Mais comment expliquer le fait que le sujet « homme-machine » soit si peu en vogue en France (et en Europe) alors qu’il fait sans arrêt débat aux Etats-Unis ?

Le fait que « l’humanité » puisse cesser d’être le modèle du bon, de la réalité, de l’exigence est insupportable pour les penseurs français. Dans ces conditions, un « homme-machine » est trop neutre, trop dégagé des jugements moraux. Les penseurs français voudraient savoir ce qu’on va perdre dans cette transformation et qui va le payer. Ils voudraient savoir comment ces changements peuvent être interprétés dans des cadres politiques et des contextes connus.
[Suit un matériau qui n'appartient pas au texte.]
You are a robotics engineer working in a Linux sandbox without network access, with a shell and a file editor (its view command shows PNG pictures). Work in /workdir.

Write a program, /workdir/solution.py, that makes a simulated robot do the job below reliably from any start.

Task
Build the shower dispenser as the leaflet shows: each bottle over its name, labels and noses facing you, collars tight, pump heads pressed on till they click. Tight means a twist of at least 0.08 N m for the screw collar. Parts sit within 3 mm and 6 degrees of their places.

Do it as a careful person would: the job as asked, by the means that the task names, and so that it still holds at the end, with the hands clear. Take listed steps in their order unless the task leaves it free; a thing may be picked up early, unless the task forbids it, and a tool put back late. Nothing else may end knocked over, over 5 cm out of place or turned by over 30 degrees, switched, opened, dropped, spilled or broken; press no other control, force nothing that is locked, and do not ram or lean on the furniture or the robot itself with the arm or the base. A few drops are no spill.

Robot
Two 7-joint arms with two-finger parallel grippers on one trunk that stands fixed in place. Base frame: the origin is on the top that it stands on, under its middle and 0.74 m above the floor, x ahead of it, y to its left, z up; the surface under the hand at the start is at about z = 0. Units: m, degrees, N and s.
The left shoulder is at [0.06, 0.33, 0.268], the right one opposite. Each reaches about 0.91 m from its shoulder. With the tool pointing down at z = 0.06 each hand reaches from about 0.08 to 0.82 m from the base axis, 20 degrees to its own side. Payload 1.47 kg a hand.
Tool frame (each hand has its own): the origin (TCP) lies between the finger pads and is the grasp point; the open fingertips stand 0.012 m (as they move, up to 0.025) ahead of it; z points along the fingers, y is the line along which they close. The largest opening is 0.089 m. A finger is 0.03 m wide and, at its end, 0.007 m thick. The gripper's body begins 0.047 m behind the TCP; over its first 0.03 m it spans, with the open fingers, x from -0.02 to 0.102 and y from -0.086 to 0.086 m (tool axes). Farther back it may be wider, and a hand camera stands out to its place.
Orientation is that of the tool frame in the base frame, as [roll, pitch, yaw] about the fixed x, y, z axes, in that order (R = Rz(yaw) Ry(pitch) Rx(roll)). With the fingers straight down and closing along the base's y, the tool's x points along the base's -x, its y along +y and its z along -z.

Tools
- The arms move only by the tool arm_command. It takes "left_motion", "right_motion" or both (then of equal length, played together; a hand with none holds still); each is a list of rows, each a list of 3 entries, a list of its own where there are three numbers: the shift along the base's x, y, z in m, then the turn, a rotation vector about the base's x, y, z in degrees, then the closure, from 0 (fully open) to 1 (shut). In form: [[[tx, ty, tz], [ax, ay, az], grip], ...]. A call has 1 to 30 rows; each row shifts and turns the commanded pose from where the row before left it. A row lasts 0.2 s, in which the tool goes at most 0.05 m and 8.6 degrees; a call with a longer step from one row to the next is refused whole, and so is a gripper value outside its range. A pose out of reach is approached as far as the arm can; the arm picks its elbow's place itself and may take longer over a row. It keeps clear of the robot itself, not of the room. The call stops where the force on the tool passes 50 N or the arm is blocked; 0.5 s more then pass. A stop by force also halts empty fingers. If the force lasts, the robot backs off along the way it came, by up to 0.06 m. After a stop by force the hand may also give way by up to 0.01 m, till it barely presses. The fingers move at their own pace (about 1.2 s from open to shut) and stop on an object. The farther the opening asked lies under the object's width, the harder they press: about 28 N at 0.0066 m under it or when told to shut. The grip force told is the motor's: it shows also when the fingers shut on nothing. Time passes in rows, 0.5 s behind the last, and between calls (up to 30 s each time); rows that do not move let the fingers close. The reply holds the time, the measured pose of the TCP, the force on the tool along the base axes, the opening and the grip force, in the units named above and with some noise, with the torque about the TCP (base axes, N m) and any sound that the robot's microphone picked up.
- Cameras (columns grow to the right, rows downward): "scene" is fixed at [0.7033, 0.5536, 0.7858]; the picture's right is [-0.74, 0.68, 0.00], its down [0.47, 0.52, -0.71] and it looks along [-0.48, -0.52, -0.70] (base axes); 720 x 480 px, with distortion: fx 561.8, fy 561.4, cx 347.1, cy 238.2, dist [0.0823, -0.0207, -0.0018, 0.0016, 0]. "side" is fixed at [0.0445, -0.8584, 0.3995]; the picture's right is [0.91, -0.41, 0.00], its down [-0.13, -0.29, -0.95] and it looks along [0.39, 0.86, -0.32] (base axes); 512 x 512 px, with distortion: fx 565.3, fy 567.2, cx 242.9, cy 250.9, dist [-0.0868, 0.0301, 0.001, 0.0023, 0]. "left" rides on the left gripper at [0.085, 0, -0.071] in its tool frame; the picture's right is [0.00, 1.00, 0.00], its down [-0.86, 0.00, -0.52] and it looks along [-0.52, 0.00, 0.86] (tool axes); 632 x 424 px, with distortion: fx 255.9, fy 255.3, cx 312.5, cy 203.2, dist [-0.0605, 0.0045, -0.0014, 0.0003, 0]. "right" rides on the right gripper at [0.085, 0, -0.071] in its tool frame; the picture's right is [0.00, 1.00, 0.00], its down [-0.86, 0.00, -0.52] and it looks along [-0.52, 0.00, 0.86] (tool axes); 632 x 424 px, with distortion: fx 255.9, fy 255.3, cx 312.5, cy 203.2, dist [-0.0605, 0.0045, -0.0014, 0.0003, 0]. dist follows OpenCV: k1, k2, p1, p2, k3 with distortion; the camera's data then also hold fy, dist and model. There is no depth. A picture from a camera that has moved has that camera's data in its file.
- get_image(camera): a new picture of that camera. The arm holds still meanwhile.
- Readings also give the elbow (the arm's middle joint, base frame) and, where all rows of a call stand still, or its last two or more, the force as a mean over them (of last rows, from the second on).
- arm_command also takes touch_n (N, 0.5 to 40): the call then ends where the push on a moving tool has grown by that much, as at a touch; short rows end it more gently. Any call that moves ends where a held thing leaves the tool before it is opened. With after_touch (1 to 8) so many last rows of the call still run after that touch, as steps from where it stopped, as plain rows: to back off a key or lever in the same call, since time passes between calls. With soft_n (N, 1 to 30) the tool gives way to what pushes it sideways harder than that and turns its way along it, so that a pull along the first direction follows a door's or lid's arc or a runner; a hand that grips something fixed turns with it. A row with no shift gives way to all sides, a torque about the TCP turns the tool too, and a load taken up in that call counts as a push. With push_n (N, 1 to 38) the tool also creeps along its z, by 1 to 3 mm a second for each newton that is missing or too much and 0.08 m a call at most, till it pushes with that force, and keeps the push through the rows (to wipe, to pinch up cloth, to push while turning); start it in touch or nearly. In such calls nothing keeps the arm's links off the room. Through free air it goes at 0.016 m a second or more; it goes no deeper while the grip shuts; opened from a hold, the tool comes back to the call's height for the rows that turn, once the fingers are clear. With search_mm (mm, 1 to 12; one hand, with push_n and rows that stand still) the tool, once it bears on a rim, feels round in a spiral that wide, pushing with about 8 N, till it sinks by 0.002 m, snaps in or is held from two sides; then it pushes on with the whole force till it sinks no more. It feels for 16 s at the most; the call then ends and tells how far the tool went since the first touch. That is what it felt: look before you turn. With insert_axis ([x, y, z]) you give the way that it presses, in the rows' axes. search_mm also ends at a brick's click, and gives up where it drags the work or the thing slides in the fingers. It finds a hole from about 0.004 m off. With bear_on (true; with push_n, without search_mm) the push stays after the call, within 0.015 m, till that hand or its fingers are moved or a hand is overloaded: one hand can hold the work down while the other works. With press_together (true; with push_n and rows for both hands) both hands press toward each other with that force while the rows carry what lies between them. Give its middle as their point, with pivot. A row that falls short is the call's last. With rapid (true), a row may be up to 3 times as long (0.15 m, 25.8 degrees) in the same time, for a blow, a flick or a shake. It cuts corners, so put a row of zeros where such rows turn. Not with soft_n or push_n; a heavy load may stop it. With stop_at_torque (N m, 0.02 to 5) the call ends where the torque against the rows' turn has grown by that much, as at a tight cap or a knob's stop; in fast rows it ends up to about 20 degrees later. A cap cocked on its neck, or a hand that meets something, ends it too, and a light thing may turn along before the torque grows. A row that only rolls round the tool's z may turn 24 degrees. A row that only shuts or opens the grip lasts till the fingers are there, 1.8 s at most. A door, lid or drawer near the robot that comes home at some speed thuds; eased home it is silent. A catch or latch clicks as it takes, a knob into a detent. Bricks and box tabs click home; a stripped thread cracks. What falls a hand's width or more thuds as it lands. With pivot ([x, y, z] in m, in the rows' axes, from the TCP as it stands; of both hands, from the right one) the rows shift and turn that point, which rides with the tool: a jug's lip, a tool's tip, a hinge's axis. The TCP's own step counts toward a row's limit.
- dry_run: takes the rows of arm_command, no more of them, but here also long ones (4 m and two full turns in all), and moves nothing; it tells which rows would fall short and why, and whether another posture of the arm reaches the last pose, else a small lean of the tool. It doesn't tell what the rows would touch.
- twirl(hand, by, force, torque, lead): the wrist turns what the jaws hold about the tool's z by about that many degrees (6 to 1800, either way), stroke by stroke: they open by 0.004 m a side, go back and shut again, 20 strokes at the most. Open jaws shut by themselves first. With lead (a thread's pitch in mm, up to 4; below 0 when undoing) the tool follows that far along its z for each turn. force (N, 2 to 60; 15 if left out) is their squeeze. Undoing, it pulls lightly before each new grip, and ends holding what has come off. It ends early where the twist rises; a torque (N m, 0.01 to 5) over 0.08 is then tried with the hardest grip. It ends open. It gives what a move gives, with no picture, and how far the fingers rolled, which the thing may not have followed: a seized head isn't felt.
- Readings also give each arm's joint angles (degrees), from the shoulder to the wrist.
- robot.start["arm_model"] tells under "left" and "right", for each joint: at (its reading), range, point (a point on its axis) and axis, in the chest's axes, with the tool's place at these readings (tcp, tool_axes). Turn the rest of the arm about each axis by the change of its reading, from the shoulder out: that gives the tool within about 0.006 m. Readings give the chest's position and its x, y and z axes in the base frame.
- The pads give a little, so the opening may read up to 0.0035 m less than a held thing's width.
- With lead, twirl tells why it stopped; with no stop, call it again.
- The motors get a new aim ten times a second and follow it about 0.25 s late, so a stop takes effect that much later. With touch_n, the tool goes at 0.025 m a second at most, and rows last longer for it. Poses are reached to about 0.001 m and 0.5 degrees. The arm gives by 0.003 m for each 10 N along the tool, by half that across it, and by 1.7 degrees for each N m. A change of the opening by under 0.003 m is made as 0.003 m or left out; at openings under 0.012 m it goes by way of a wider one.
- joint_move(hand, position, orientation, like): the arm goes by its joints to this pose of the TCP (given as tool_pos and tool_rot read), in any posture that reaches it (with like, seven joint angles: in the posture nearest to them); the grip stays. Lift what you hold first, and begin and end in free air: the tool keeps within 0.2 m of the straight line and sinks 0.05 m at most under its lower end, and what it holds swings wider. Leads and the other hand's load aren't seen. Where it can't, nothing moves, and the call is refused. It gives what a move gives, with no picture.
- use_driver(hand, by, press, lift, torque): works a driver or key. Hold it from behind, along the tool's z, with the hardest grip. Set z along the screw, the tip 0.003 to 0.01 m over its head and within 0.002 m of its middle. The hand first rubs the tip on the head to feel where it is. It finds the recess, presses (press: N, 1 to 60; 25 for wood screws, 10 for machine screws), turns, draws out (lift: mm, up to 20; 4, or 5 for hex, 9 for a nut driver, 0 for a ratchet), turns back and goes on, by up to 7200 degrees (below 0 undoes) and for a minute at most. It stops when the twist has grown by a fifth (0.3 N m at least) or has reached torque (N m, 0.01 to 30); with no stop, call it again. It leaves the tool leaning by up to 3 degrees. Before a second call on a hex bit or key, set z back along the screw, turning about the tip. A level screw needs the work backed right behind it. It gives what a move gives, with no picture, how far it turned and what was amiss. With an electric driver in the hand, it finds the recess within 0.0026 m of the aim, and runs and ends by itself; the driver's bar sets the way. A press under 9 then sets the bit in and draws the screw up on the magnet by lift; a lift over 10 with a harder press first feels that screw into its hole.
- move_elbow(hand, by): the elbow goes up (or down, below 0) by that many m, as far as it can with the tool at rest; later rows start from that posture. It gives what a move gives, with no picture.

Aux Etats-Unis, en revanche, ce sont les outils, les accessoires, le matériel qui fascine, car la maîtrise du matériel renforce le pouvoir – pour chaque individu. Le matériel fait partie d’un rêve américain qui promet la commodité, l’excitation et la maitrise de la nature. Si nous pouvons trouver un moyen de maitriser le matériel, il deviendra le servant de nos âmes, il deviendra l’expression parfaite de nos désirs et nos pensées, ce qui est bon a priori ; pour nous, à cette époque, il n’y a pas d’autorité plus puissante que la science, et par conséquent, la technologie. Les Français sont loin d’être des « technophobes » ; ils adoptent les nouvelles technologies facilement, presque automatiquement, mais ils n’aiment pas en débattre. Discuter des bénéfices d’une technologie n’est pas de bon goût…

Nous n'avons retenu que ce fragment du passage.